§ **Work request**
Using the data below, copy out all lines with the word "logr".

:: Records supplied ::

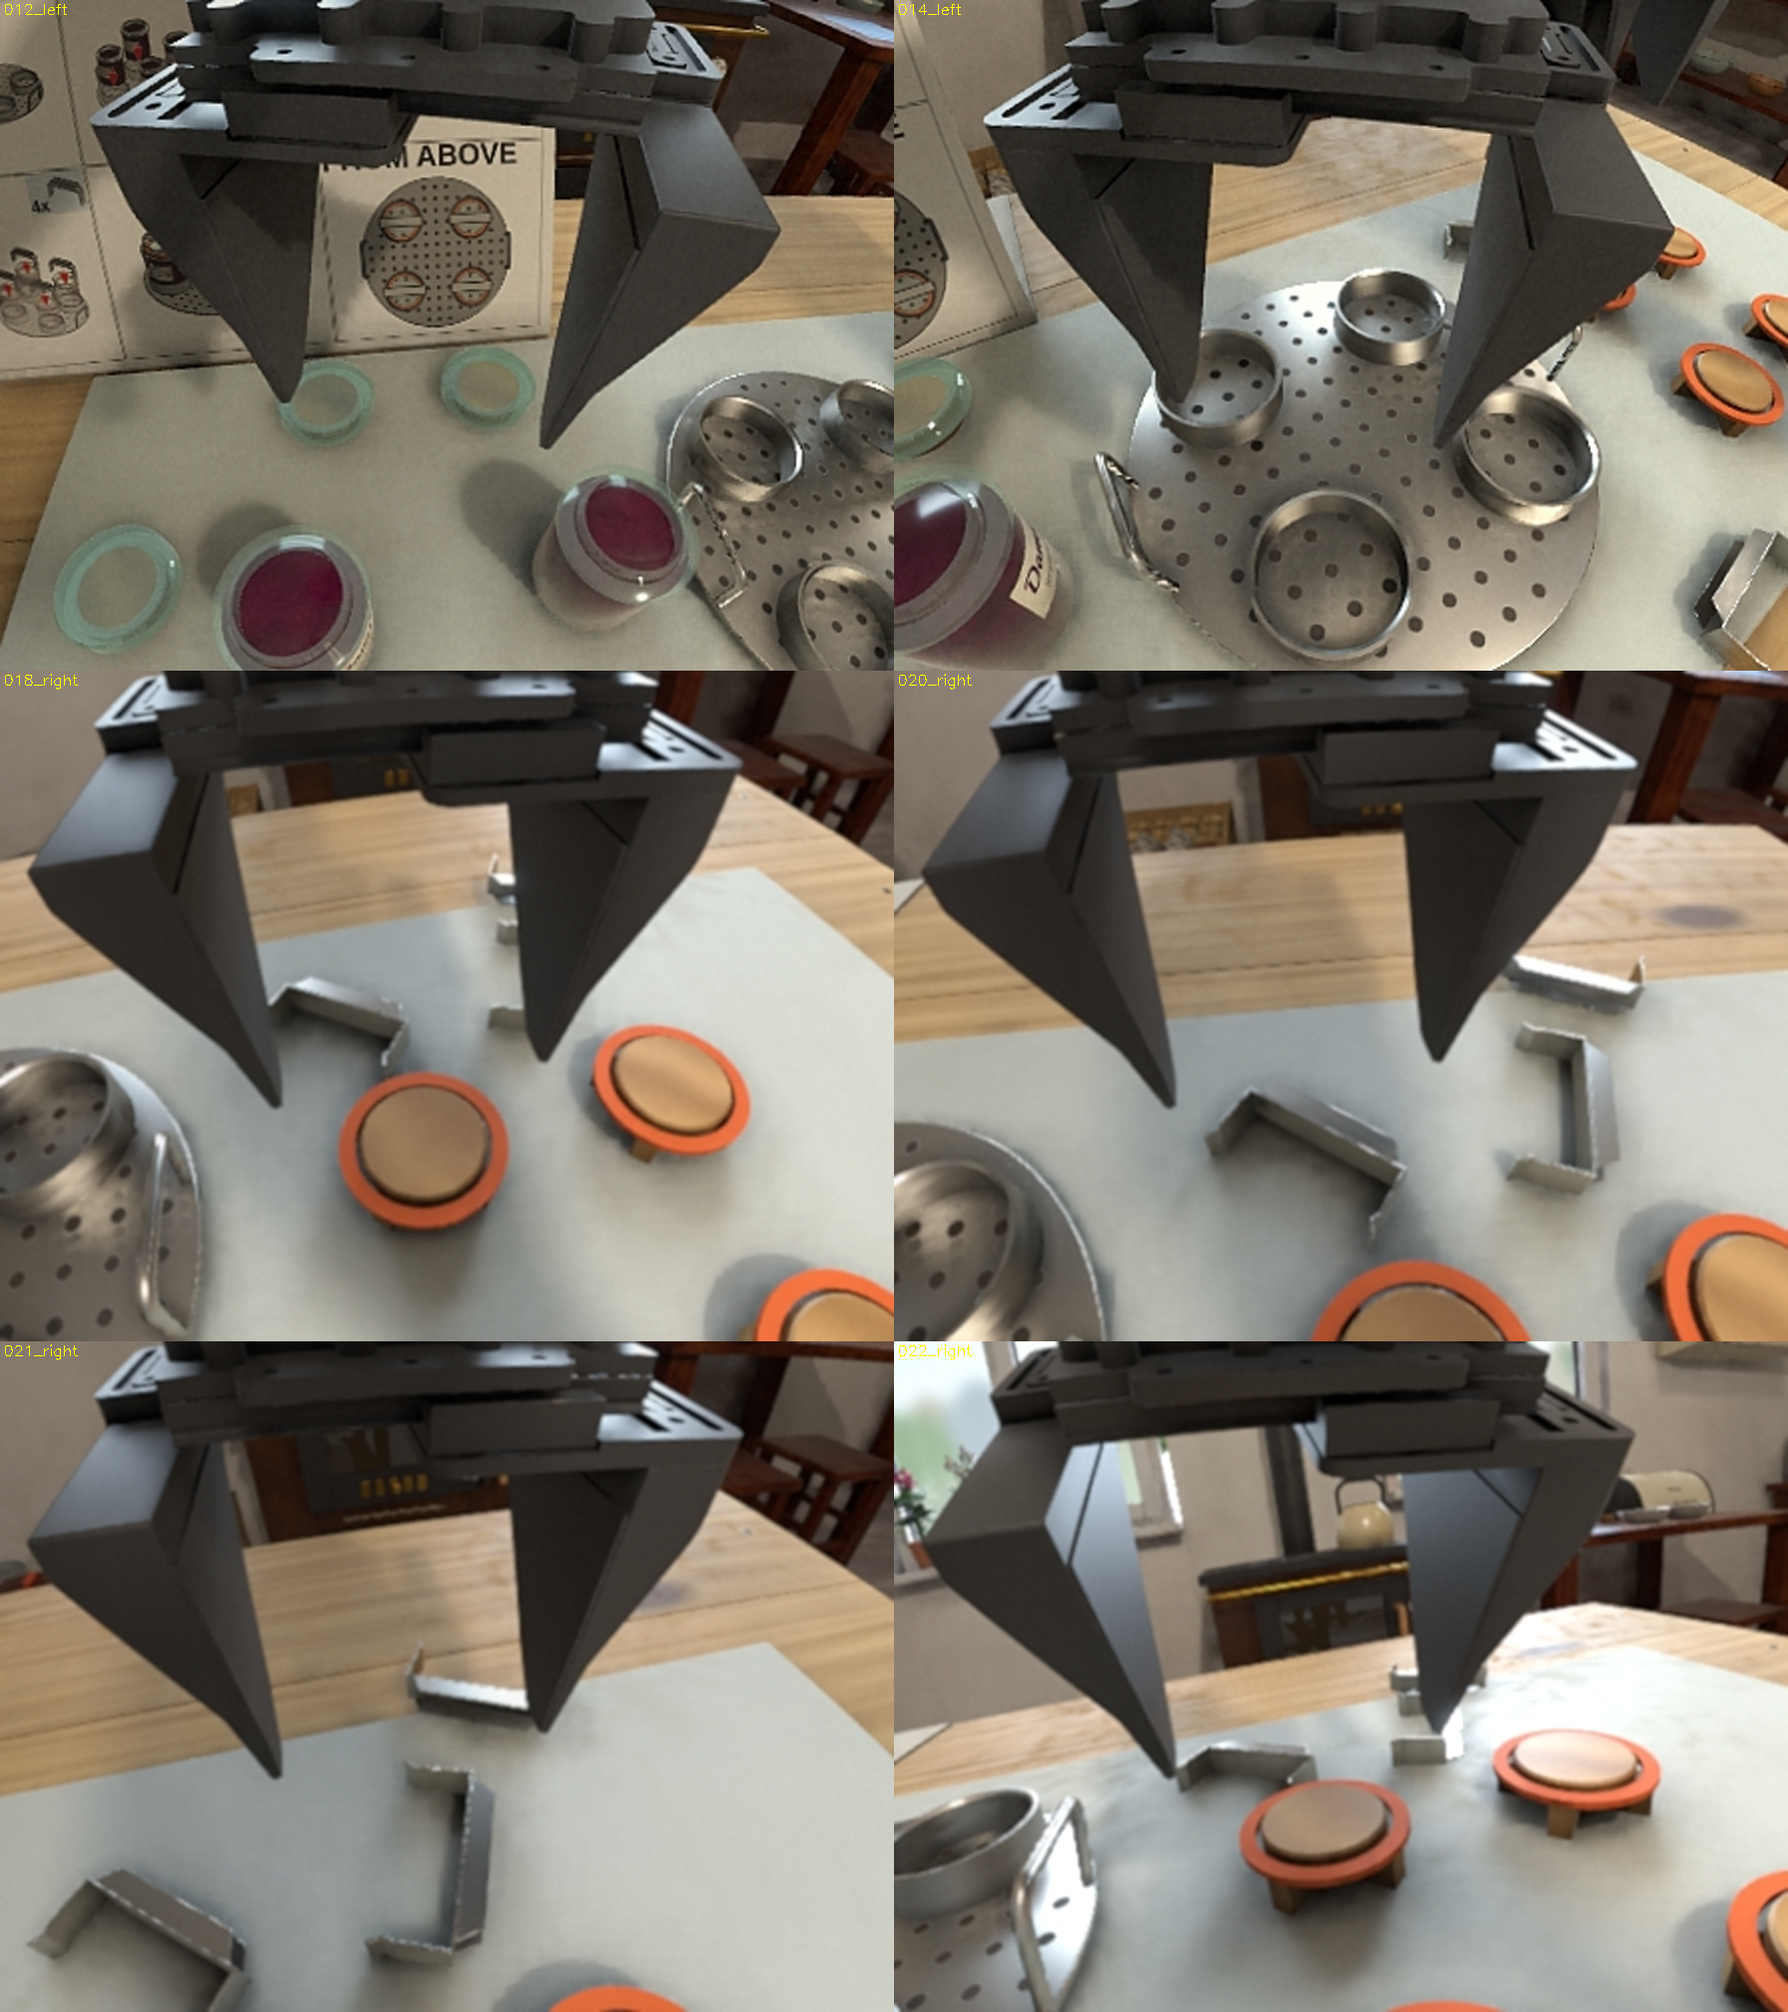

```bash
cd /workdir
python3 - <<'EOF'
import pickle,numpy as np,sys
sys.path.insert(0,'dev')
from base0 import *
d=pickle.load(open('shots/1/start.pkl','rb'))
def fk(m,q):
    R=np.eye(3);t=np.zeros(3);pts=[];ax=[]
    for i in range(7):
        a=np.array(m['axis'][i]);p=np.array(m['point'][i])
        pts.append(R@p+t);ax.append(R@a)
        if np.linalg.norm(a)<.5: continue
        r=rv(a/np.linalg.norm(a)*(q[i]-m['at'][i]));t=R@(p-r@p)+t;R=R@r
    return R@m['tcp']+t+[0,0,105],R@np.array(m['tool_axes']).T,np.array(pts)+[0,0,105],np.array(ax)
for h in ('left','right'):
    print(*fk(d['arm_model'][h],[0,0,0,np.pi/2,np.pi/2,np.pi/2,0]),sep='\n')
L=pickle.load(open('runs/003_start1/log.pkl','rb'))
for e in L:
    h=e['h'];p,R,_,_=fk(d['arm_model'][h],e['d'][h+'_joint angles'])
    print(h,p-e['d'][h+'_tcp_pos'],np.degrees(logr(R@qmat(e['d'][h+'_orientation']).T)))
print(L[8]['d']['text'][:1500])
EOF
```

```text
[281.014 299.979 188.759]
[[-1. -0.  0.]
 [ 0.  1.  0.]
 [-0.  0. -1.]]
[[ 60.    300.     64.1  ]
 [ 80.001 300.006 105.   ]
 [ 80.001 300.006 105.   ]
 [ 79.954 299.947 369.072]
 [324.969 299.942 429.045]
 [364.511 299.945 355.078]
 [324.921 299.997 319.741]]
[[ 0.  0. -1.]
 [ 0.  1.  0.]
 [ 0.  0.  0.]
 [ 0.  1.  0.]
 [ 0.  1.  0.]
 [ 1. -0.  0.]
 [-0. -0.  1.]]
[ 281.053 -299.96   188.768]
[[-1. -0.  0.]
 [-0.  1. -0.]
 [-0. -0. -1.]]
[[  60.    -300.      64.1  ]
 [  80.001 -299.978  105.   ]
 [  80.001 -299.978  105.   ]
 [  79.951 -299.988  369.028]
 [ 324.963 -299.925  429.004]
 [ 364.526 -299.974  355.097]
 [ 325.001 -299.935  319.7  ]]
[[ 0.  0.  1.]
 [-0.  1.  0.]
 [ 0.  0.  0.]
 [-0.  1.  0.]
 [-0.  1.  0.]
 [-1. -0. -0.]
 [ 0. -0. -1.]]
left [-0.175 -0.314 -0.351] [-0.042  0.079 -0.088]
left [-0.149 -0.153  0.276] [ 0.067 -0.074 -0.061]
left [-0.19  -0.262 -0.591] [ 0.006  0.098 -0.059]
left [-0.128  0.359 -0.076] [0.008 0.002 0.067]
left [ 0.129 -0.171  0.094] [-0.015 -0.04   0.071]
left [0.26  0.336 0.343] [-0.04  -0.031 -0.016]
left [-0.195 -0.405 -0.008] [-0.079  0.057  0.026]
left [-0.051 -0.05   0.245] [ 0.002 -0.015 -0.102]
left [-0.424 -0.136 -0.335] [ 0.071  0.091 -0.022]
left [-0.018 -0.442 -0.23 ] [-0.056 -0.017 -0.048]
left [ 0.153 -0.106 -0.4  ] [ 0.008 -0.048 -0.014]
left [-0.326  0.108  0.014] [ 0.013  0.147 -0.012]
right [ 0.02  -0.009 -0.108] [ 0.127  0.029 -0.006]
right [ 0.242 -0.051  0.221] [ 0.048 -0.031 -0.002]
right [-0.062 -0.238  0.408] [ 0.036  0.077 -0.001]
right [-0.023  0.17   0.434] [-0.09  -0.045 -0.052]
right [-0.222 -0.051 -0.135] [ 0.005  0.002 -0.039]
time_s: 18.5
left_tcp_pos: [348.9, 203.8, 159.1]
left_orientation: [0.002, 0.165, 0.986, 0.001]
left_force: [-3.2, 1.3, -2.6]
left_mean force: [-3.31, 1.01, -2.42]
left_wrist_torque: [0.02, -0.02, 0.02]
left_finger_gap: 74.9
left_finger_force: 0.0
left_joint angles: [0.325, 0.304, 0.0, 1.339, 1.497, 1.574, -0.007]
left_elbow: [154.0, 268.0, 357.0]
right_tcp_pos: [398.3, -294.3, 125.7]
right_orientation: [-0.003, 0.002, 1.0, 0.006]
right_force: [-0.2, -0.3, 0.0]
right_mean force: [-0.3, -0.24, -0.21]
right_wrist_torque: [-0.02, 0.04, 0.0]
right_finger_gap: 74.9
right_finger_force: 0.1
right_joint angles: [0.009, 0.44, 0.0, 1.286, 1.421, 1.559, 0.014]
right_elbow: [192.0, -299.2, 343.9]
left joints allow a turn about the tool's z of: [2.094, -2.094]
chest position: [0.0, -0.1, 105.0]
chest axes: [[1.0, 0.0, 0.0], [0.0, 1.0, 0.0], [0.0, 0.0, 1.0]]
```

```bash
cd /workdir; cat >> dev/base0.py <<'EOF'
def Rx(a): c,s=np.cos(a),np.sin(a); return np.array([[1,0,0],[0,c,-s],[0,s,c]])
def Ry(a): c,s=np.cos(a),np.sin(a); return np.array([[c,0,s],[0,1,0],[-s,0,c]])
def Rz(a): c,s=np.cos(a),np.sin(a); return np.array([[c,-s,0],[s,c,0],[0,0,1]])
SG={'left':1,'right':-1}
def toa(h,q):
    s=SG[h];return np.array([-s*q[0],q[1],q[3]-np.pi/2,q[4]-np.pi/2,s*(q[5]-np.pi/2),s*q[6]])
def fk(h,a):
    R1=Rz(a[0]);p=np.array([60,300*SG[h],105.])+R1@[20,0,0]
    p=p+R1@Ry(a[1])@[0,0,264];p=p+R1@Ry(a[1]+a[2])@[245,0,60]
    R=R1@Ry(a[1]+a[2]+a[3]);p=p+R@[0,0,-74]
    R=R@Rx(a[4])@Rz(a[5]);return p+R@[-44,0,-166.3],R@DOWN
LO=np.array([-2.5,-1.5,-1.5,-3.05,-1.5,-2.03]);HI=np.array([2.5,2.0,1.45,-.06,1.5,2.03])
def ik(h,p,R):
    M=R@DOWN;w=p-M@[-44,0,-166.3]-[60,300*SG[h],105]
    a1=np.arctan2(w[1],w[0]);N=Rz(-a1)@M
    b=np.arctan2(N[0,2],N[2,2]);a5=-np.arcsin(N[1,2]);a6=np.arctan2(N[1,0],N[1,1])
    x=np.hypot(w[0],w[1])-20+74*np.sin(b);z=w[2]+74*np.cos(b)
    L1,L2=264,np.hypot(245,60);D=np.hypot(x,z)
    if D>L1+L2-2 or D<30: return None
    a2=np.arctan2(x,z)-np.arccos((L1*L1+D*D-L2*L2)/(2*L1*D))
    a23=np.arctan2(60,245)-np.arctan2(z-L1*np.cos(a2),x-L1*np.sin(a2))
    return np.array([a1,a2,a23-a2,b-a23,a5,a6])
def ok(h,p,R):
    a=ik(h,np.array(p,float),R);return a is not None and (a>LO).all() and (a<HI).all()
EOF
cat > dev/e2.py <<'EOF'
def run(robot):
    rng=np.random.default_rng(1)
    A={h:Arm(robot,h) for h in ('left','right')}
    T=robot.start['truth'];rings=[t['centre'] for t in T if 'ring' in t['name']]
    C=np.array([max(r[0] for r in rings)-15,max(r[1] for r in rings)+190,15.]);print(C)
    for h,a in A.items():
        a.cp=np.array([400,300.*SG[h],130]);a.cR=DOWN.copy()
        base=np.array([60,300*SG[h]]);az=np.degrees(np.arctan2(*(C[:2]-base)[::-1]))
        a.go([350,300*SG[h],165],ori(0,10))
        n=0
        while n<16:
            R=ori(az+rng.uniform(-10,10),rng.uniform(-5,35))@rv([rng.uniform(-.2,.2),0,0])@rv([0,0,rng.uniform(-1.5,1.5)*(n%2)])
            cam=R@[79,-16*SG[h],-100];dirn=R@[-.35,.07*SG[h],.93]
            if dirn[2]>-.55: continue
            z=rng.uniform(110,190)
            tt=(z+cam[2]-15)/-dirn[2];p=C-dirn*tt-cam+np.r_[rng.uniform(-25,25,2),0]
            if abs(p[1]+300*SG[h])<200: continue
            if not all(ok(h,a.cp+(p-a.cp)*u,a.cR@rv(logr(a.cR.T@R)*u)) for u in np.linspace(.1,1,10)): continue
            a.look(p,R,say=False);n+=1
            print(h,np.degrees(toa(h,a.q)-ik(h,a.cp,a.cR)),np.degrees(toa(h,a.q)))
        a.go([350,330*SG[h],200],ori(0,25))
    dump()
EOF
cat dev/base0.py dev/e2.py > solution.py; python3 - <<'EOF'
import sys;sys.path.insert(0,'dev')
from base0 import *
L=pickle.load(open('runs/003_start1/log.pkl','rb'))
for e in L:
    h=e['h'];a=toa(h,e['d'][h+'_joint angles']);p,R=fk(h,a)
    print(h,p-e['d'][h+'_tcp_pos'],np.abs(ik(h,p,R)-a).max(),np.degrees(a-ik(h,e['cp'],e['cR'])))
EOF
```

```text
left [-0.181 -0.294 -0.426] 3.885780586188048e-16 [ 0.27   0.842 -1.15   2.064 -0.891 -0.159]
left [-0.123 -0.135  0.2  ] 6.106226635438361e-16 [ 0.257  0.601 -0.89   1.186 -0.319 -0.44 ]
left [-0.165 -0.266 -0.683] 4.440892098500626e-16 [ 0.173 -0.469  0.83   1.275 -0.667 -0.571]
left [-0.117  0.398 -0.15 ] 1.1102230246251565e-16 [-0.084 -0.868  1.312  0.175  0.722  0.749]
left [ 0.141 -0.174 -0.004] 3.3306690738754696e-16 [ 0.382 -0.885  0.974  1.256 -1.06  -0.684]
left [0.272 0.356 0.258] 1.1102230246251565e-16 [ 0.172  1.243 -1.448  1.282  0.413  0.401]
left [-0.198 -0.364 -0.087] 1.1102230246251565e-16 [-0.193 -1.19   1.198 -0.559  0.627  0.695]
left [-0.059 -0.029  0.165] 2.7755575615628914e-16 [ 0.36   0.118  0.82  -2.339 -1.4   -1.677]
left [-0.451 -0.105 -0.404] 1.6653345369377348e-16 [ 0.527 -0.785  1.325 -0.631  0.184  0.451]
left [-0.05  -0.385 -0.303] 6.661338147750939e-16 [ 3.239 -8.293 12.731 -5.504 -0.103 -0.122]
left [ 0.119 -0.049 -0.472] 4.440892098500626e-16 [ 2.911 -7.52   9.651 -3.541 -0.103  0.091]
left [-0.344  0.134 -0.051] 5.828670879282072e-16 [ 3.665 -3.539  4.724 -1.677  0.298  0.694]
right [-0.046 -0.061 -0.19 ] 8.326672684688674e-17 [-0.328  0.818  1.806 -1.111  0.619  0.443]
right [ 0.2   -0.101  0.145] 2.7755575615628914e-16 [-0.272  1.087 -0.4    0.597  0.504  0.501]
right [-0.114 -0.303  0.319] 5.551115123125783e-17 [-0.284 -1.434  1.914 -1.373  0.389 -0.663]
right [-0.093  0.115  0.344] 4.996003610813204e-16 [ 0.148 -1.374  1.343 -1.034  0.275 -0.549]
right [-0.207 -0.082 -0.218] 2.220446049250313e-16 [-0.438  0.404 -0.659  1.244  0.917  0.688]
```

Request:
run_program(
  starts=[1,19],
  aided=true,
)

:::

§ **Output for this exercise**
    print(h,p-e['d'][h+'_tcp_pos'],np.degrees(logr(R@qmat(e['d'][h+'_orientation']).T)))
            if not all(ok(h,a.cp+(p-a.cp)*u,a.cR@rv(logr(a.cR.T@R)*u)) for u in np.linspace(.1,1,10)): continue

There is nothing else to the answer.